Multiple files in one

Discussion in 'C++' started by fryme, Sep 12, 2011.

  1. fryme

    fryme Guest

    I'm trying to create my own file format. I want to store image file
    and some text description in that file.
    File format will be something like that:
    image_file_size
    image_data
    desctiption_file_size
    description_data

    But without '\n' symbols.
    For that purpose i'm using std::ios::binary.

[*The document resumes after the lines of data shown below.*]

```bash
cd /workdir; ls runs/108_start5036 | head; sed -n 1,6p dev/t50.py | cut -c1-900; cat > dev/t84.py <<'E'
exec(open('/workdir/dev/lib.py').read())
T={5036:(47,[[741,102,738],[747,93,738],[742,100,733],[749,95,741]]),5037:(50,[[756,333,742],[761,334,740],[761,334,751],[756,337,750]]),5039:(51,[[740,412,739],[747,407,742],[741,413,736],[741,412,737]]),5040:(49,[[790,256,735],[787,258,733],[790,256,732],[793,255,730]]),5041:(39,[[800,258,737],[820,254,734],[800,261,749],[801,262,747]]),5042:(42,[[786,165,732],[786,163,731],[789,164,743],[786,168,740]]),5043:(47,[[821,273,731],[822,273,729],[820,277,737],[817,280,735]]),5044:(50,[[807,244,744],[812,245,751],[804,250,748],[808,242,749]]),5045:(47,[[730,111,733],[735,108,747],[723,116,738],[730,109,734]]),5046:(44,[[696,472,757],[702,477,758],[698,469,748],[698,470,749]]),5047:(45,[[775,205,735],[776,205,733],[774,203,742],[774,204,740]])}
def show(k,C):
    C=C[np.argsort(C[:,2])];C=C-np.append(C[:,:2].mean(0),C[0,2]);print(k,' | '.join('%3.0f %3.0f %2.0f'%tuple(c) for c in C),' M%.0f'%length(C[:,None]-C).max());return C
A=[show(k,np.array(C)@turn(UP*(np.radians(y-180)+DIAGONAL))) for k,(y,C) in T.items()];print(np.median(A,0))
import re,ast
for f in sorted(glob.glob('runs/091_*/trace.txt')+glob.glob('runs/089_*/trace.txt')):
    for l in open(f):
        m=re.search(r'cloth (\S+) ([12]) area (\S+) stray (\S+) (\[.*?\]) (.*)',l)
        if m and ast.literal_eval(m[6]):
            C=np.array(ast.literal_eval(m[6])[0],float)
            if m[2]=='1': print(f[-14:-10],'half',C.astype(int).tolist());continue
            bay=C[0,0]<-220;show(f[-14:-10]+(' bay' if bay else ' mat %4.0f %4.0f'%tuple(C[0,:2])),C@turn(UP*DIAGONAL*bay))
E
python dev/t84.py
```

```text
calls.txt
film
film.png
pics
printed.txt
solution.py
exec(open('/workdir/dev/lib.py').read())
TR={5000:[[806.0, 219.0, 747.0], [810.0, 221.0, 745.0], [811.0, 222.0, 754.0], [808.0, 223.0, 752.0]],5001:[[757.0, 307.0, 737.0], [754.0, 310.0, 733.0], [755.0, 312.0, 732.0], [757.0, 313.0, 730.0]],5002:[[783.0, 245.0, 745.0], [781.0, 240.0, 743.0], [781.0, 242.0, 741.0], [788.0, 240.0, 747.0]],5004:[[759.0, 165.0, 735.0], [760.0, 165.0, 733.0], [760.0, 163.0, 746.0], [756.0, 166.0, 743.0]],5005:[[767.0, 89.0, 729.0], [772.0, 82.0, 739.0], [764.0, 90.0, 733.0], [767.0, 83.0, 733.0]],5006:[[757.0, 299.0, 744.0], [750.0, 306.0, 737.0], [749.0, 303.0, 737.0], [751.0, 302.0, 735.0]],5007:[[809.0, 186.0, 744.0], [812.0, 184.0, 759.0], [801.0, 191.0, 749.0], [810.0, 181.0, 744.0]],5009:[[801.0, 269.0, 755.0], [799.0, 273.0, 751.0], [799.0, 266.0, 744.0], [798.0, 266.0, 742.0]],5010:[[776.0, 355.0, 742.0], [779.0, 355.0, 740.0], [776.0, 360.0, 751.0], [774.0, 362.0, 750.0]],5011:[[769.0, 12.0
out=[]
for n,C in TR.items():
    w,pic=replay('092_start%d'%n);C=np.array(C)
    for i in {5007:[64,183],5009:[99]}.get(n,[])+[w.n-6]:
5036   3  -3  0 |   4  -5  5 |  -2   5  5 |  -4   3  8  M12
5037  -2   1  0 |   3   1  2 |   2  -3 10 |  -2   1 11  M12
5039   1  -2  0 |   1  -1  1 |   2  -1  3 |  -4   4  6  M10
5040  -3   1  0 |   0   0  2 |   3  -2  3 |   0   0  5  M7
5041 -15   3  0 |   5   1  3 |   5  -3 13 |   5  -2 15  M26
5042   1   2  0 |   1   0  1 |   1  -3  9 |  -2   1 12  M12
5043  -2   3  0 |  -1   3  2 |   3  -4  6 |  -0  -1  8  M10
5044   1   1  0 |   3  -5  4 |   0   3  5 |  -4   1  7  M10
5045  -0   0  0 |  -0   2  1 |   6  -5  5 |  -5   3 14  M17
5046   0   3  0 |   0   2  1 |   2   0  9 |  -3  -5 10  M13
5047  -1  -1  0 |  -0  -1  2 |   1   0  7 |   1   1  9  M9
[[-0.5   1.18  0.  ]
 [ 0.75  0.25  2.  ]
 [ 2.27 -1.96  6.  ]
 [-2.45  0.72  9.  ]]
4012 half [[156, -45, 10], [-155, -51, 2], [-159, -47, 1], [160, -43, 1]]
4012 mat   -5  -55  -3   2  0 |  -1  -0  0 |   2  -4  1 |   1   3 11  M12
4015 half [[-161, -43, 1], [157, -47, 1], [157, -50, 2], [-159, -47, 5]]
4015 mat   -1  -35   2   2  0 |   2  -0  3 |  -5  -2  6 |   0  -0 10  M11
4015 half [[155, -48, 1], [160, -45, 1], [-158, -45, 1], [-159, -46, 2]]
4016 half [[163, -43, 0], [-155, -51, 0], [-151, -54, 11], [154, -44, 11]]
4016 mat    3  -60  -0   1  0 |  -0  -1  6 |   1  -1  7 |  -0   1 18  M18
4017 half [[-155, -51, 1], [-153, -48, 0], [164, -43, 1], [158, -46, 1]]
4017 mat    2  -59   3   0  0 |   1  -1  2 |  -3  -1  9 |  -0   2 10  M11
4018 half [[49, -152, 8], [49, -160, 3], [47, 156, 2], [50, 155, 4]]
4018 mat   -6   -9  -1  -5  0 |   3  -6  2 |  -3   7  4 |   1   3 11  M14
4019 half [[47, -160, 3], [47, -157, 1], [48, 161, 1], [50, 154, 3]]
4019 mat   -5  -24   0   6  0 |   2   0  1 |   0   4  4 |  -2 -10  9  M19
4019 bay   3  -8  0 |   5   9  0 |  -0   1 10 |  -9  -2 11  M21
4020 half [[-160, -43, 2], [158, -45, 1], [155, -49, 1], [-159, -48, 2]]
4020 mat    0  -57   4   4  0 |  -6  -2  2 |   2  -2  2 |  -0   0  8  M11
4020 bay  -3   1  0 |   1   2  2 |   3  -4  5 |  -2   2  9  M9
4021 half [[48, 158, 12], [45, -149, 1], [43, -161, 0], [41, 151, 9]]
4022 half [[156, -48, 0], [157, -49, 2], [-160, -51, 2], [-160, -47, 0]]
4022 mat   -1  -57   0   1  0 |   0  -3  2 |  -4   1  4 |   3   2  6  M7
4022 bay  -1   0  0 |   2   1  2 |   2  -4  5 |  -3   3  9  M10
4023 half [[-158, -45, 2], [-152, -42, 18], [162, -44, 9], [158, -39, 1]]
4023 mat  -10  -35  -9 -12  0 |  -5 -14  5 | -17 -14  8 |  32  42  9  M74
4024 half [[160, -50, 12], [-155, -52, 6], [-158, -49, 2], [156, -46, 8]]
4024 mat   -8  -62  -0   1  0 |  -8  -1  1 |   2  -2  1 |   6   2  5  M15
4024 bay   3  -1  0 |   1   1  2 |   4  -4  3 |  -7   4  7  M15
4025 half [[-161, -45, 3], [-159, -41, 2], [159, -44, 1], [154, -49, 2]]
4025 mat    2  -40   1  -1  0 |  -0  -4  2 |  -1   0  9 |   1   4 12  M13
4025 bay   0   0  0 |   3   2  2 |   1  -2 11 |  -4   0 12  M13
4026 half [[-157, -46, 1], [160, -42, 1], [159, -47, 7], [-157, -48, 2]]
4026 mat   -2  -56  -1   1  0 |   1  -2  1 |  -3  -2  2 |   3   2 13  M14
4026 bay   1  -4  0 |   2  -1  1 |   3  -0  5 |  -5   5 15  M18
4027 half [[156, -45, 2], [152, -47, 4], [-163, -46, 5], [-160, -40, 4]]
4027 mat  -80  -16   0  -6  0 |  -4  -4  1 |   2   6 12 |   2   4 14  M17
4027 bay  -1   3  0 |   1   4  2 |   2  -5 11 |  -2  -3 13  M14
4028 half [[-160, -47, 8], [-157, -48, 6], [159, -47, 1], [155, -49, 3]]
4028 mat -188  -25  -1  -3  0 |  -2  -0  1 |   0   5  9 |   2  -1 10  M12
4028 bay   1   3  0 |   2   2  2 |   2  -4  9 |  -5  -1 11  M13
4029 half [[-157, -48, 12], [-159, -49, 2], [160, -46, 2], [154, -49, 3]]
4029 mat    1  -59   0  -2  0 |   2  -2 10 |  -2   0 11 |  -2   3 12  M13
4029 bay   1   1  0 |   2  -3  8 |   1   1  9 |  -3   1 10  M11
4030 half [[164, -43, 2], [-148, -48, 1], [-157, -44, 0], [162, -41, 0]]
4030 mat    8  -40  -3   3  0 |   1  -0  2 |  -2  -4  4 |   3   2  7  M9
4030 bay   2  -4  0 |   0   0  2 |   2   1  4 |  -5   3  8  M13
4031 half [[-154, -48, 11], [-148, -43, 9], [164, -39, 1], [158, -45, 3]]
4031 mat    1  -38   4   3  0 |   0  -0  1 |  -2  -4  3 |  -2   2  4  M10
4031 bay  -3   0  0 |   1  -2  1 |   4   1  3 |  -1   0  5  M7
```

Here is some code,
    describes that process (it is sketch, not last variant):
    Writing my file.

    long long image_length, desctiption_length;

    std::fstream m_out(output_file_path, std::ios::eek:ut |
    std::ios::binary);
    std::ifstream input_image(m_image_file_path.toUtf8().data());

    input_image.seekg(0, std::ios::end);
    image_length = input_image.tellg();
    input_image.seekg(0, std::ios::beg);

    // writing image length to output file
    m_out.write( (const char *)&image_length, sizeof(long long) );

    char *buffer = new char[image_length];
    input.read(buffer, image_length);

    // writing image to file
    m_out.write(buffer, image_length);

    // writing description file the same way
    // ...

    Reading my file.

    std::fstream m_in(m_file_path.toUtf8().data(), std::ios::in );

    long long xml_length, image_length;

    m_in.seekg(0, std::ios::beg);
    m_in.read((char *)&image_length, sizeof(long long));
    m_in.seekg(sizeof(long long));

    char *buffer = new char[image_length];
    m_in.read(buffer, image_length );

    std::fstream fs("E:\\Temp\\out.jpg");
    fs.write(buffer, image_length);

    And now image (E:\Temp\out.jpg) is broken. I'm watching it in hex
    editor and there are some extra bits.

    Can somebody help me and tell what i'm doing wrong?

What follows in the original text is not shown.